In today's Scripture, the author of Hebrews considers the oath given regarding Jesus’ High Priesthood and the eternality of Jesus’ High Priesthood.
He begins, “And it was not without an oath. For those who formerly became priests were made such without an oath, but this one was made a priest with an oath by the one who said to him: ‘The Lord has sworn and will not change his mind, “You are a priest forever.”’”
Again, the author of Hebrews looks at Psalm 110, which we reviewed last week – the Psalm in which David reveals that his descendant – Who would be the Savior – is both human and God and that He reigns victorious over all, and one day all of His enemies will be put under His Feet. We also saw in this Psalm that David reveals that the Savior would be a high priest after the order of Melchizedek. In this morning’s Scripture, David emphasizes the fact that God swore – God made an oath – that the Savior would be a priest after the order of Melchizedek forever.

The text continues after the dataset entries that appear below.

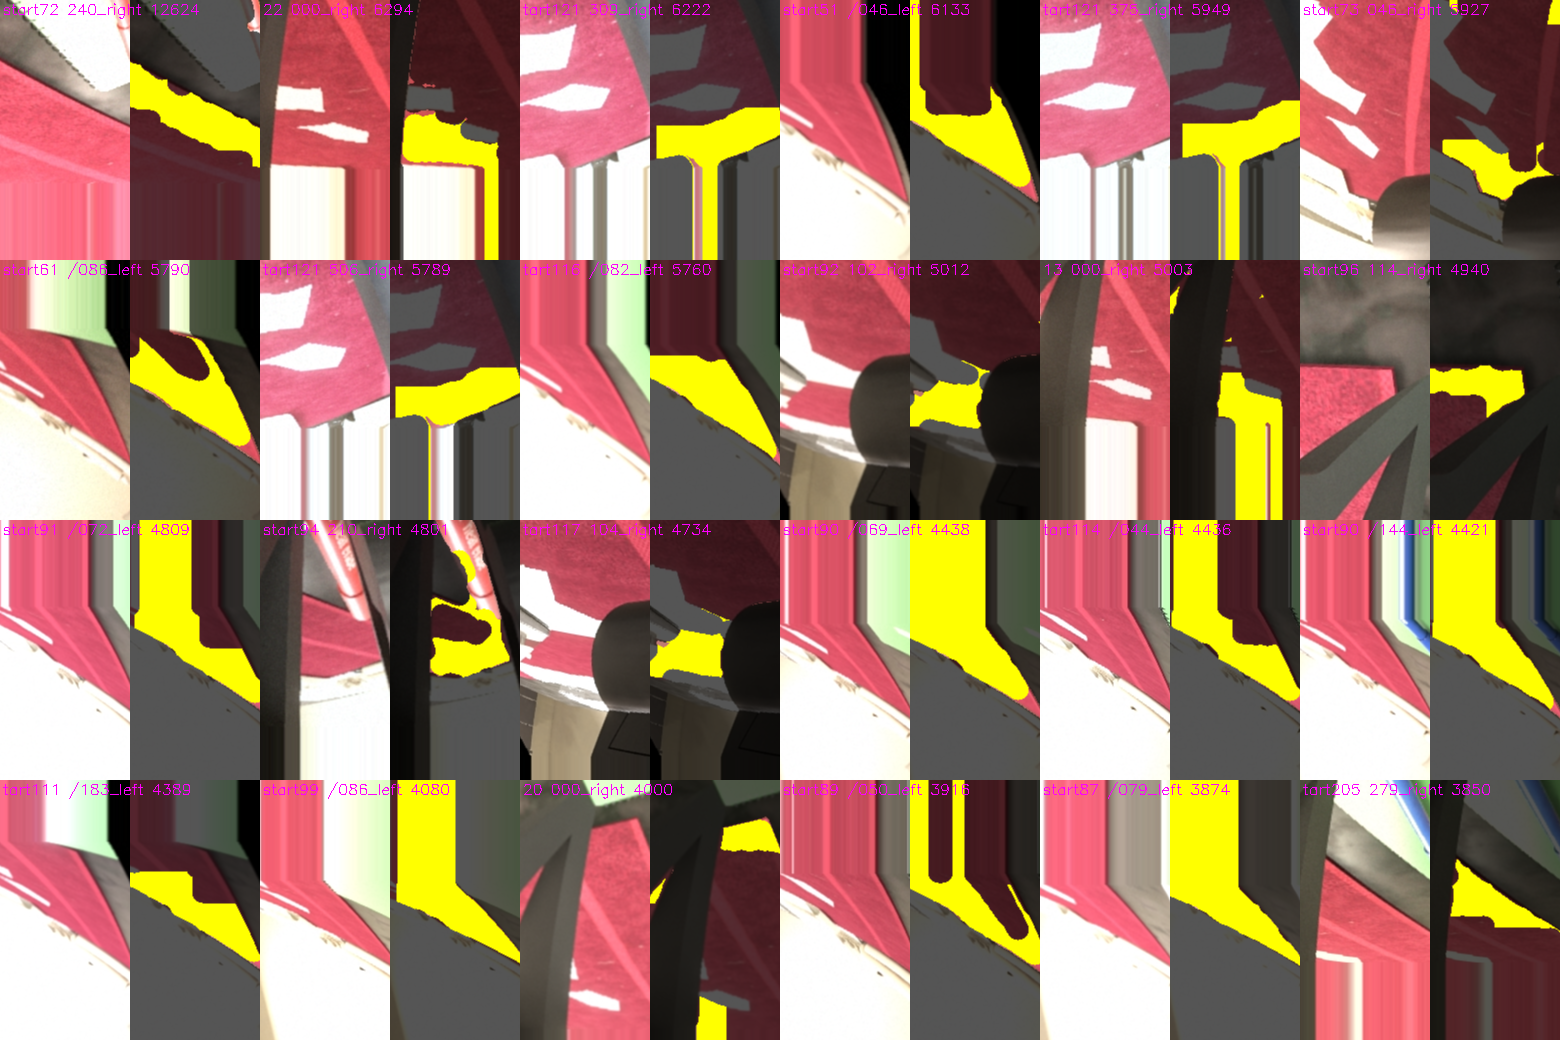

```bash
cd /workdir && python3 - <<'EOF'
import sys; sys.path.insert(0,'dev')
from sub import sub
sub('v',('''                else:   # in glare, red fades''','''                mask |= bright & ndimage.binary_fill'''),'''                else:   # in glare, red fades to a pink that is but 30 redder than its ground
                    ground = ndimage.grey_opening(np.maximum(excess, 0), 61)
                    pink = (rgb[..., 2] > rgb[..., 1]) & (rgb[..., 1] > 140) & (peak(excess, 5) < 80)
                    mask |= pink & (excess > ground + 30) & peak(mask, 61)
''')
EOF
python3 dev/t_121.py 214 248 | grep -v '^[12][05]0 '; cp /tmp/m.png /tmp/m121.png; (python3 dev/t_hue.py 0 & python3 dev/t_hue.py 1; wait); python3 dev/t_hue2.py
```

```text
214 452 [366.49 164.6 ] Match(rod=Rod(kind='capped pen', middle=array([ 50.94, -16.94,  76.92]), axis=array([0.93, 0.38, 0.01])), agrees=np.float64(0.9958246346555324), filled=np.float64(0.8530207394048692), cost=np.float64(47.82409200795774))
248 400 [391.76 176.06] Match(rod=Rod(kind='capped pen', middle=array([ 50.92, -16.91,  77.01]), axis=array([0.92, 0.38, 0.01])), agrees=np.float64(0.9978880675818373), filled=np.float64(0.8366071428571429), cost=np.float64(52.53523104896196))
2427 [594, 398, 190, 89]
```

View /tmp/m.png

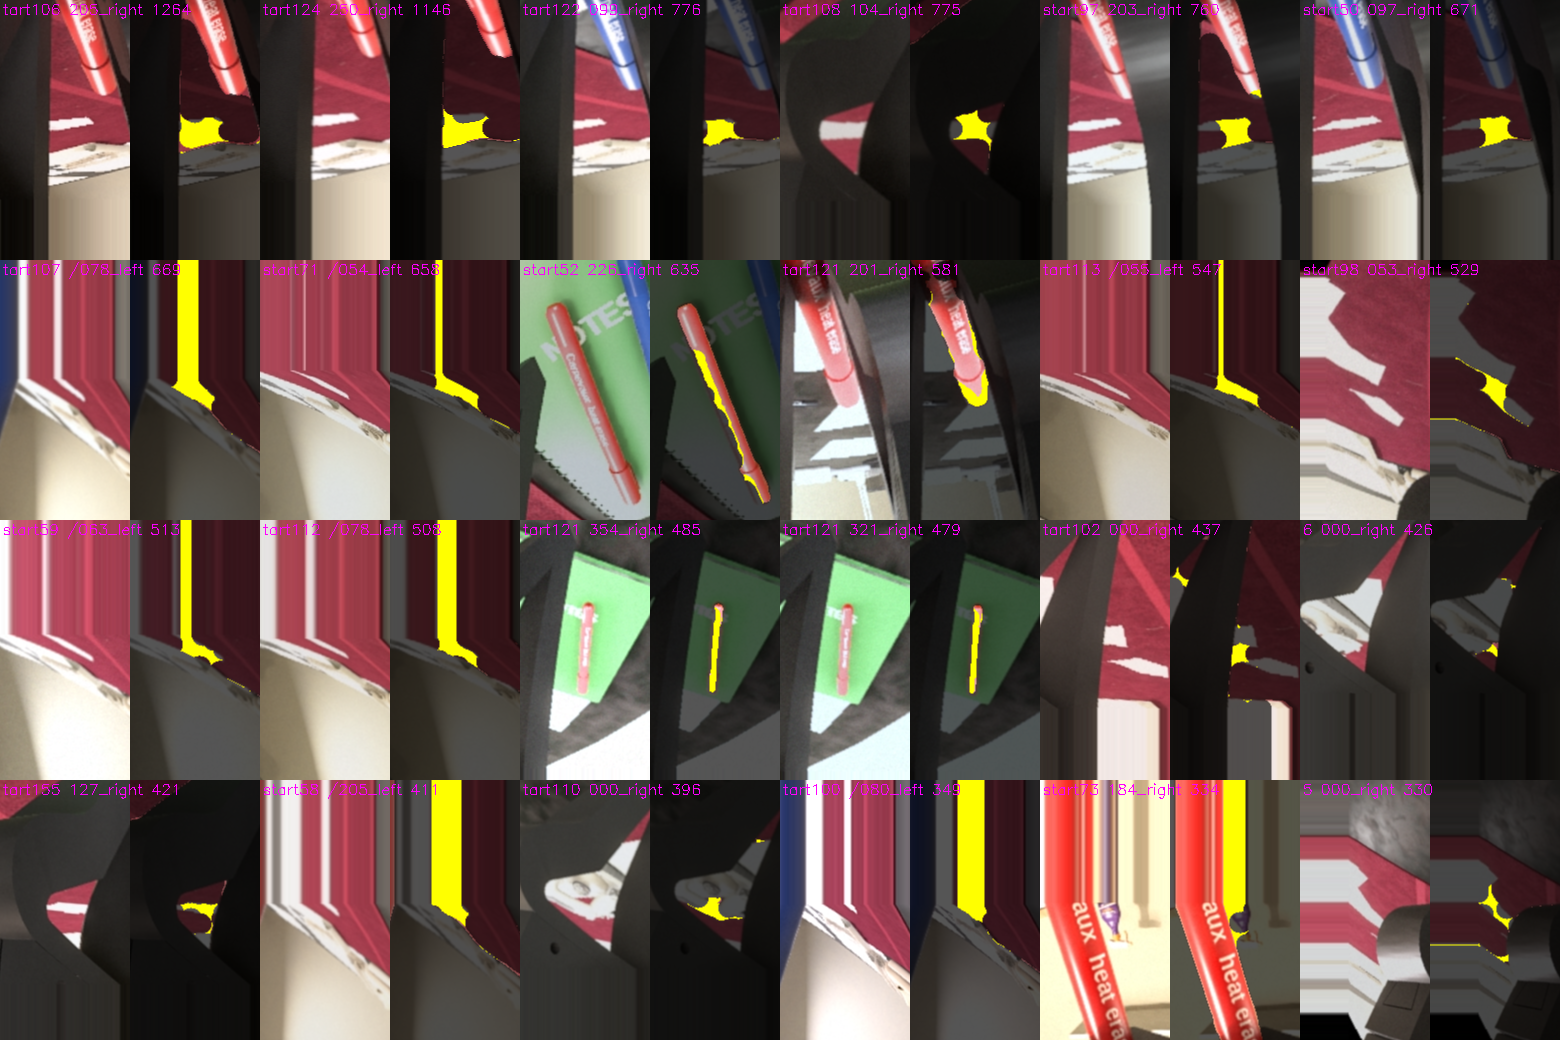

The author of Hebrews notes that there was no requirement that an oath be taken relative to the office of the high priest. There were ceremonies to go through and clothes to wear, but there was no requirement that an oath be taken by the high priest, or anyone else. And the Levitical System was a simple succession from father to son. There was also no requirement for an oath in the priesthood after the order of Melchizedek – to hold the office.
Here we have God swearing by Himself – because there is nothing and no one higher that God could swear by – that Jesus, the Savior. is a high priest after the order of Melchizedek forever. Some weeks ago, we looked at God swearing by Himself as He walked through the pieces of bisected animals in swearing His Oath to Abram. We noted that that symbolically said that if God broke His Oath, God would be torn in half – God would self-destruct – but we know it is impossible for God to lie, so there was no possibility of that impossibility occurring.
And we might wonder when God swore that Jesus would be a high priest forever after the order of Melchizedek – and the answer is, we are not told, but we can make a reasonable guess. Again and again in the Scripture, we see that God had a plan from before the creation and that plan is being carried out exactly as He always intended it to be carried out. When Pilate asked Jesus if He didn't understand what serious trouble He was in, “Jesus answered him, ‘You would have no authority over me at all unless it had been given you from above. Therefore he who delivered me over to you has the greater sin’ (John 19:11, ESV). What Jesus tells Pilate is that everything has been predestined – God has sovereignly planned out all of created history, and that is exactly what is occurring.
How does that help us? It helps us as we understand that God sovereignly planned out and predestined everything that would be throughout time and space and the created order before He created. So, God swore to God the Son, Who is incarnate in the person of Jesus, that He would be a priest forever after the order of Melchizedek – and God swore this before the creation. And, in the Providence of God it pleased God to reveal this fact as David wrote what we call Psalm 110.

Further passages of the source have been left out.